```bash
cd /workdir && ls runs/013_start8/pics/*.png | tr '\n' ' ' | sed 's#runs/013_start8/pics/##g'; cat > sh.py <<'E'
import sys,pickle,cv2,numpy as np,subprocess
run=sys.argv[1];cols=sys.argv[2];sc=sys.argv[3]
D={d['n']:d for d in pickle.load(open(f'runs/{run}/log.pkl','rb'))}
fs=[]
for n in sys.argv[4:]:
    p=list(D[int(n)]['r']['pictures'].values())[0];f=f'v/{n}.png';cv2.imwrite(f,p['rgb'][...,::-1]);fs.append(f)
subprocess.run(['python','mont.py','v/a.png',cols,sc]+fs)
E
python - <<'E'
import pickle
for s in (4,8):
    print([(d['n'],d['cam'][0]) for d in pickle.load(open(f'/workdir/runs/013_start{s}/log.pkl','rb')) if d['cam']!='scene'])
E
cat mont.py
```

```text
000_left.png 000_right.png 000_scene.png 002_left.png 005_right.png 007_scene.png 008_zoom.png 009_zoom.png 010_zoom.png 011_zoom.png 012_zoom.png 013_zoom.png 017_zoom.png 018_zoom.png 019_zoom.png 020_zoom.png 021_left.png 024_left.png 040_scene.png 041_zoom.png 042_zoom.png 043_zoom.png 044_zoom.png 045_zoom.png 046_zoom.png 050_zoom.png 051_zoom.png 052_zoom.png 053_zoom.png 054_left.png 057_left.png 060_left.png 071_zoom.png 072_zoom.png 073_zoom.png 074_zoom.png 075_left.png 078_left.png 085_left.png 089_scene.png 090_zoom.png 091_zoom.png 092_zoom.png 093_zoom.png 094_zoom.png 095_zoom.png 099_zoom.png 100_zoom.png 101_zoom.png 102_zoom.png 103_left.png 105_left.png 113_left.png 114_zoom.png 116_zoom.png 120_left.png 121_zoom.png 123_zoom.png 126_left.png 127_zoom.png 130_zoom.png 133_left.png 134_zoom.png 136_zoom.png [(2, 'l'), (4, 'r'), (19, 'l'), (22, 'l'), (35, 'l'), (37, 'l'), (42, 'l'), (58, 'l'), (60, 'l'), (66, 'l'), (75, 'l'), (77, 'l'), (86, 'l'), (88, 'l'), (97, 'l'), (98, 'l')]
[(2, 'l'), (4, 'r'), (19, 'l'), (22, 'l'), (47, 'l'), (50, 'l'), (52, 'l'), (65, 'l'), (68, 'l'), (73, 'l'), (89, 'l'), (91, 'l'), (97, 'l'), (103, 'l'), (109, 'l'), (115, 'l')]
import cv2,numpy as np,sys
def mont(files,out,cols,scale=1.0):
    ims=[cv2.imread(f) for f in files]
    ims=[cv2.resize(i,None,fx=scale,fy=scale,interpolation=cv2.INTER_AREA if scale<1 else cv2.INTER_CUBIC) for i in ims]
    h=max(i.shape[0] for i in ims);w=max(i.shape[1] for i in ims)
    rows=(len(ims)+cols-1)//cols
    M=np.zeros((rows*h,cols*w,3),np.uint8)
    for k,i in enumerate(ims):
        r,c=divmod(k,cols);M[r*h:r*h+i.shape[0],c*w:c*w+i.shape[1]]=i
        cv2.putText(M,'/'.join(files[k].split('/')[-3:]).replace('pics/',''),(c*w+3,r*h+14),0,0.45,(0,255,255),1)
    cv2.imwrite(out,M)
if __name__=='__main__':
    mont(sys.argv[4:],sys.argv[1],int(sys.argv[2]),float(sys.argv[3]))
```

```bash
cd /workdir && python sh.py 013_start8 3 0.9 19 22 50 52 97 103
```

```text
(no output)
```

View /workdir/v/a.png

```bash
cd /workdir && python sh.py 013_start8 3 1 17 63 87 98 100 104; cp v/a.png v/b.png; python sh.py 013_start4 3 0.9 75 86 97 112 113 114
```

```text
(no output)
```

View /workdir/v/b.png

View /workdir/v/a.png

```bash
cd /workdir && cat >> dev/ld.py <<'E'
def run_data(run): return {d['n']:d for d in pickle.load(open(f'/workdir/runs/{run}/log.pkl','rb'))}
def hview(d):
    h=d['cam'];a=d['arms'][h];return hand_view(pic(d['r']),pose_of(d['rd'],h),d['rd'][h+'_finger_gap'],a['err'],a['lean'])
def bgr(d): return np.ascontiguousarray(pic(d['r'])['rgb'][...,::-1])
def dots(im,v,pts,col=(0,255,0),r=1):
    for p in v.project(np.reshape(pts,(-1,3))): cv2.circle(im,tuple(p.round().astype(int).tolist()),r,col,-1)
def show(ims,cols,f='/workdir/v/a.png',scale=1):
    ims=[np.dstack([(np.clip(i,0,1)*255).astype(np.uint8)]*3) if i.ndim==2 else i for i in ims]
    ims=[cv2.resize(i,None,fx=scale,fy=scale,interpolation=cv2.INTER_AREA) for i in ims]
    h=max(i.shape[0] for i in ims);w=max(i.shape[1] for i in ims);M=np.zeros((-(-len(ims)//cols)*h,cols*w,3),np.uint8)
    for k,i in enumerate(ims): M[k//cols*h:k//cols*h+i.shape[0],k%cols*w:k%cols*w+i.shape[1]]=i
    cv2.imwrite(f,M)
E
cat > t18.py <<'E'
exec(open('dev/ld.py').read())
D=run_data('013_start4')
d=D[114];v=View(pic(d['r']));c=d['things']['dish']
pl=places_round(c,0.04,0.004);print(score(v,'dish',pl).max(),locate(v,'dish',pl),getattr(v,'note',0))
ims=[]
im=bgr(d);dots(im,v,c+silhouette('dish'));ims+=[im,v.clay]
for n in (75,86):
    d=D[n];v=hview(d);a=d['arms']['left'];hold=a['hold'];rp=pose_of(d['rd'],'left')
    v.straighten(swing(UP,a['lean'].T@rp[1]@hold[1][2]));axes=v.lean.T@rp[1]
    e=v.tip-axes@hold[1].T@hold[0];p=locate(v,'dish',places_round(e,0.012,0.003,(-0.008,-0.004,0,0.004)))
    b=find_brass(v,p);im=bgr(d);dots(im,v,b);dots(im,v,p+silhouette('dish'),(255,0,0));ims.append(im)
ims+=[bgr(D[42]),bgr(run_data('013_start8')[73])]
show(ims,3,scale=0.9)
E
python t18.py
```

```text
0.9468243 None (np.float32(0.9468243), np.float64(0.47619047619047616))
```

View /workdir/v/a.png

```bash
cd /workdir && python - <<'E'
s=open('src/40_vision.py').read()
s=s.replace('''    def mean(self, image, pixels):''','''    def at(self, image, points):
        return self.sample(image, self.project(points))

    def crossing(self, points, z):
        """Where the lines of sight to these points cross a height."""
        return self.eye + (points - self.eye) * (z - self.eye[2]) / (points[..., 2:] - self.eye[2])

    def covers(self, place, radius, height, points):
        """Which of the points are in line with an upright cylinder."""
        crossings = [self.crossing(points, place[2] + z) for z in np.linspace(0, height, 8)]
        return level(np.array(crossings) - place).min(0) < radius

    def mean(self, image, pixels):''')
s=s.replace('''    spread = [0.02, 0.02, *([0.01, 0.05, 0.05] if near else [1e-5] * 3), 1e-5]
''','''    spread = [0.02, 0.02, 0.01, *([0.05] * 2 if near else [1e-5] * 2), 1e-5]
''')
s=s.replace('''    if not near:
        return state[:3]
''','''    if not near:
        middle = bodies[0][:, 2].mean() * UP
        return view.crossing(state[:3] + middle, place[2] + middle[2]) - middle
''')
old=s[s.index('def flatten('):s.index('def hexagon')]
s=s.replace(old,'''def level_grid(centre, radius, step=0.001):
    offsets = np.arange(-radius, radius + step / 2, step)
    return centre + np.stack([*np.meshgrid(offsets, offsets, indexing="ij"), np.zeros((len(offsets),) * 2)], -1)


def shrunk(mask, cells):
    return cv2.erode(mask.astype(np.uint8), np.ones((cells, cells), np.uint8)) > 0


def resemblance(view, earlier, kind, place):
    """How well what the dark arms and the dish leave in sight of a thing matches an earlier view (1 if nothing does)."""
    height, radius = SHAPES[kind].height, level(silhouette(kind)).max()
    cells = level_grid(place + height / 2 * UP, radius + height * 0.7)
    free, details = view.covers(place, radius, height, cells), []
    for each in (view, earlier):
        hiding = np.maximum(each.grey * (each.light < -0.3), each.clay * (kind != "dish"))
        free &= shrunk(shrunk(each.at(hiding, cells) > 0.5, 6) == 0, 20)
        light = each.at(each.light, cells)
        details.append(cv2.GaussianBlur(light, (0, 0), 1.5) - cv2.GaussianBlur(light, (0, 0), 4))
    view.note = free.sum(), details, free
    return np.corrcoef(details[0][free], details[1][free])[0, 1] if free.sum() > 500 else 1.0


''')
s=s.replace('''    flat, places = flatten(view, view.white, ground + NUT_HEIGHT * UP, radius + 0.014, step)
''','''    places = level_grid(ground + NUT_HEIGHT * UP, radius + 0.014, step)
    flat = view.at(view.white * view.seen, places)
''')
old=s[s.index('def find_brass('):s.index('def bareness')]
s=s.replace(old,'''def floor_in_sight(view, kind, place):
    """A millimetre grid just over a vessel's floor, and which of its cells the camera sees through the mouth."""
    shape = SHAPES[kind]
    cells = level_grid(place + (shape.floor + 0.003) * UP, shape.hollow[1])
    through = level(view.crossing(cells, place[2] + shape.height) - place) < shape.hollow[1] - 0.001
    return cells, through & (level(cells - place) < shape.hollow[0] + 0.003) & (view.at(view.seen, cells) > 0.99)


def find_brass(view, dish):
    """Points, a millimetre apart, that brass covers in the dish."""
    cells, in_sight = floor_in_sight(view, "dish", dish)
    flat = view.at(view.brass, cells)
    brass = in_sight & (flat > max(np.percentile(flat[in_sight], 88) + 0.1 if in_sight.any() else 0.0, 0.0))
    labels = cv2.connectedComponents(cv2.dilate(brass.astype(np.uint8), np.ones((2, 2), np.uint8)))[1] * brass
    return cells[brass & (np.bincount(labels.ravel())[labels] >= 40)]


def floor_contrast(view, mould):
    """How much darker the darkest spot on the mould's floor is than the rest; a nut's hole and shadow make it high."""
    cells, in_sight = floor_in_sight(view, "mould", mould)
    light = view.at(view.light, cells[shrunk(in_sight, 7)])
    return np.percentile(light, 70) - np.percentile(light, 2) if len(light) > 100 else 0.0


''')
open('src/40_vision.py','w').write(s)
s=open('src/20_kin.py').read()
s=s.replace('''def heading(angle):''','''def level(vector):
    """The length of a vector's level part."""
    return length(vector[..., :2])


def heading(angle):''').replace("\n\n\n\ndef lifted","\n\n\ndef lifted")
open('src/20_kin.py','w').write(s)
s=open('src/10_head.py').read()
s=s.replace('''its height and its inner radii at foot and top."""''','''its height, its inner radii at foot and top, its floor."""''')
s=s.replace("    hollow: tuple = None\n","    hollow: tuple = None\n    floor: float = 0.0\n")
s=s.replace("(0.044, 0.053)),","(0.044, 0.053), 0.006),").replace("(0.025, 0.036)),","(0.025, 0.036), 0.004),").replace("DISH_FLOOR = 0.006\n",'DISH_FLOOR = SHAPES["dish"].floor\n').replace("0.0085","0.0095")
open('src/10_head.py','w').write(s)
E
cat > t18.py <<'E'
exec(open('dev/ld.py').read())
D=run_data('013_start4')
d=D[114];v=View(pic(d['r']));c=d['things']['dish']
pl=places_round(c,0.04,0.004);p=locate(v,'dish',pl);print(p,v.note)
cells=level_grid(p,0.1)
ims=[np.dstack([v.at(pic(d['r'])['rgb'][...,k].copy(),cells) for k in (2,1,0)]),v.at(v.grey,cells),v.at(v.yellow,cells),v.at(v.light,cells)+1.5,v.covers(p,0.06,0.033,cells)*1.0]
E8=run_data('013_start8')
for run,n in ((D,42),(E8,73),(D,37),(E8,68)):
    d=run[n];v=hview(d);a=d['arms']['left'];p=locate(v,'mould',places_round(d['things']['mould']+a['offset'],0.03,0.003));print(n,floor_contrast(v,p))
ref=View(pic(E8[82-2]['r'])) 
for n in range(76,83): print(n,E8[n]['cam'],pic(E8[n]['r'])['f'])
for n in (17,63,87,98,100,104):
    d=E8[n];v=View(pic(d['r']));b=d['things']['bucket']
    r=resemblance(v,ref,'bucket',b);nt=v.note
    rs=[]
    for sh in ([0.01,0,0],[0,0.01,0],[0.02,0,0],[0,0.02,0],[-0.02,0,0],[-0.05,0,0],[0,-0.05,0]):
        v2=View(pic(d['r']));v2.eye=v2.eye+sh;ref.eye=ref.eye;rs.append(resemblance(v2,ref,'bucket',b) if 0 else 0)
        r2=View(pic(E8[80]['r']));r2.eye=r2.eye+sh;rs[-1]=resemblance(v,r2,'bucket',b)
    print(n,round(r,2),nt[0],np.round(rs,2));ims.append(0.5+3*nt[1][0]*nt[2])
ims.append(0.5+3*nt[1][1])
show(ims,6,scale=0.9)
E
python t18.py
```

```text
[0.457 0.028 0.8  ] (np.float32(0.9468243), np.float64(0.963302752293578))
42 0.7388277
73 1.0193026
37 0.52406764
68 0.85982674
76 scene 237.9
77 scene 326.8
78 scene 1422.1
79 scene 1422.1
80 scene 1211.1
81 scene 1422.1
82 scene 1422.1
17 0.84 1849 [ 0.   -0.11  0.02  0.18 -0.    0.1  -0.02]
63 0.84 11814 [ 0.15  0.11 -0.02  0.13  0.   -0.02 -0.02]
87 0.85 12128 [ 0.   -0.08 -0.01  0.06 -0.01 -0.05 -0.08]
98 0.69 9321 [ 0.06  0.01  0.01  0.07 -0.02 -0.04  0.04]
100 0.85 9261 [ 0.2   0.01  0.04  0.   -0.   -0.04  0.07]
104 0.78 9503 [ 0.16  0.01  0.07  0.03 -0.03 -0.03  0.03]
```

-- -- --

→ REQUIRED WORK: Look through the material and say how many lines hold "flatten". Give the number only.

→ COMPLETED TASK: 2